Colors and light give the book its coherence:
Her face was truly lovely, it had a vigorous beauty, as if carved out of gold. (61)
His reddish-blond hair, parted in the middle, fell gracefully over his forehead and his golden-shadowed eyes never left Marta, or so I was to remember in retrospect. (62)
Until at last, mysteriously, the fire faded into gold and her dead body floated, heraldic, upon the gilded waters – now calm and dead as well. (35)
Gold and red, fire and light. “Heraldic” even – “the gold coat of arms danced wildly before my eyes” (114).
In the first chapter of the novel an aristocratic Lesbian demonstrates her theories of sexualized light in a decadent Parisian extravaganza, “an orgy of flesh distilled into gold!” (31). It’s a wonderful crazy scene:
Her tunic was color gone mad. (30, italics courtesy of Sá-Carneiro)
A mysterious breeze blew through it, a grey breeze blotched with yellow (31, italics ditto)
Her legs, knotted with muscles, were hard, masculine and aroused in everyone present the violent urge to bite them. (33)
The line I put in the title is from the same scene. I assume I am reading all of this in the right spirit. I hate to think that poor Sá-Carneiro meant any of it too seriously, that it is much more than literary playfulness.
Monday, November 28, 2011
Some unsuspected secret life that included fun - Jean Thompson's The Year We Left Home
I used to read a lot more contemporary American fiction. Realistic stuff, regionalist. Dirty realism, as it was amusingly called in an old issue of Granta. Bobbie Ann Mason and Tobias Wolff are the two writers whose work has really stuck with me, although I have not made much effort to keep up with either of them.
Jean Thompson’s new novel The Year We Left Home (2011) is comparably good. Over thirty years, four siblings and a cousin leave their home in rural Iowa, sometimes traveling far, sometimes just down the street. Each chapter is focused, often self-contained: we spend time with a single character in a single enlightening moment, ending in a dramatic Joycean epiphany, or perhaps a squelching anti-epiphany where nothing is learned.

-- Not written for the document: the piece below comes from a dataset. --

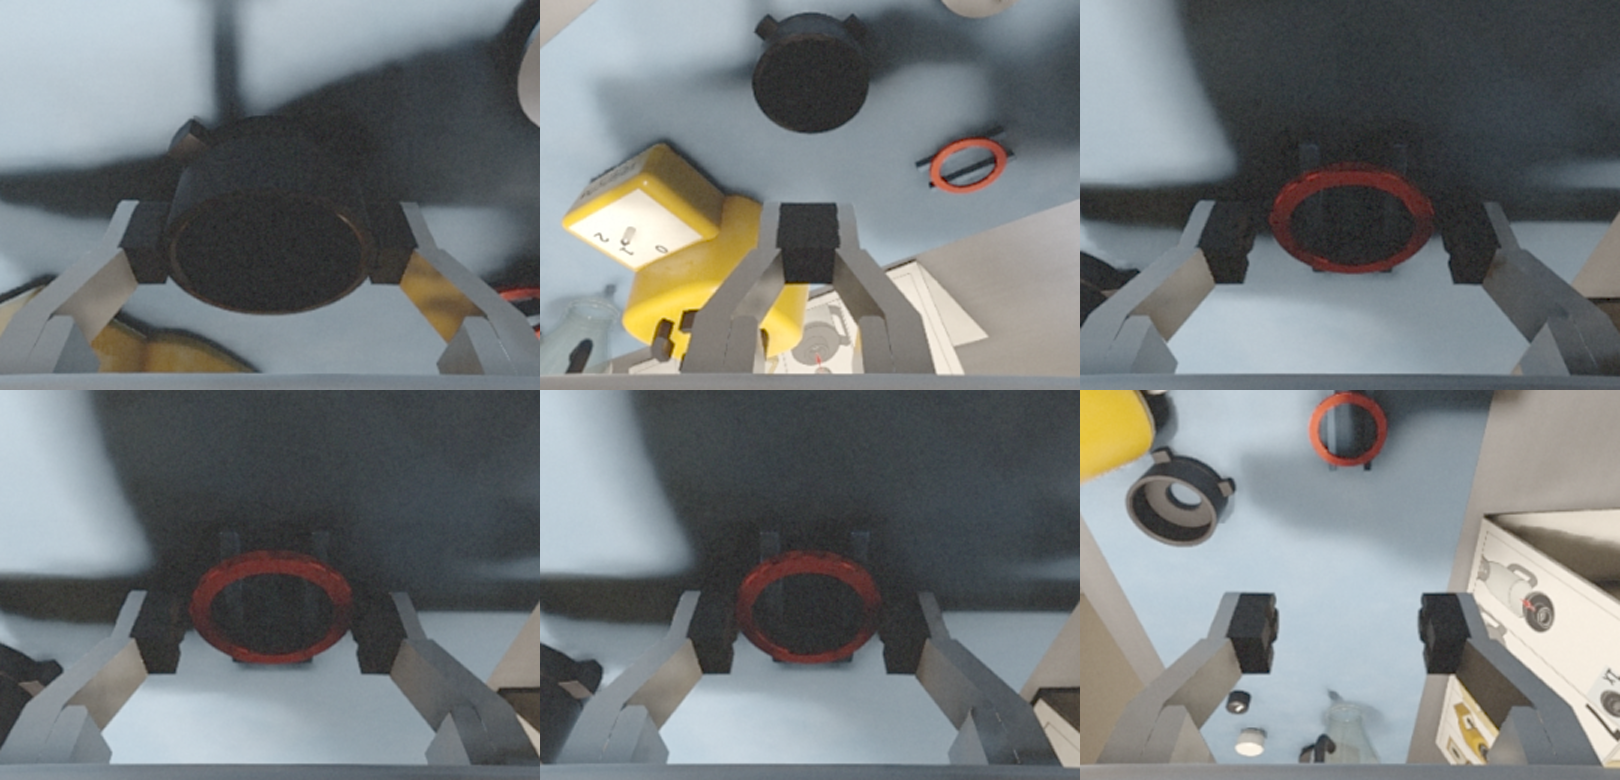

For example, in the first chapter (January 1973) young Ryan is helping out at his sister’s wedding (“The whole import of the wedding embarrassed him powerfully, though he could not have said why”). Ryan gets stoned with his cousin Chip and they philosophize about family, Vietnam, and hideous AM radio hits. Ryan and Chip will be contrasted on a recurring basis as the novel goes on: restless sense versus free-ranging nonsense. Sense has less fun but gets to keep his teeth.
Early in the chapter we are introduced to Uncle Norm and Aunt Martha, stereotypical Lutheran farmers, representatives of Restful Sense, as well as hard work, reticence, “privation, thrift, cleanliness, and joyless charity,” and enormous quantities of food (“potatoes topped with shredded orange cheese, beef in gravy, chicken and biscuits, corn pudding”), the home the kids will leave.
Now Thompson has set us up for Ryan’s epiphany. The wedding band starts into a swing tune. Uncle Norm has a can of Dance Wax:
Little powdery flakes, like snow falling inside. Then Aunt Martha joined him, and the two of them clasped hands, Norm’s arms around her waist. They stepped together, stepped and twirled and glided, up and down and round and round, some fast step they must have learned back when they were kids and had been practicing ever since in some unsuspected secret life that included fun, moving in perfect time with each other and the jazzy music. (19)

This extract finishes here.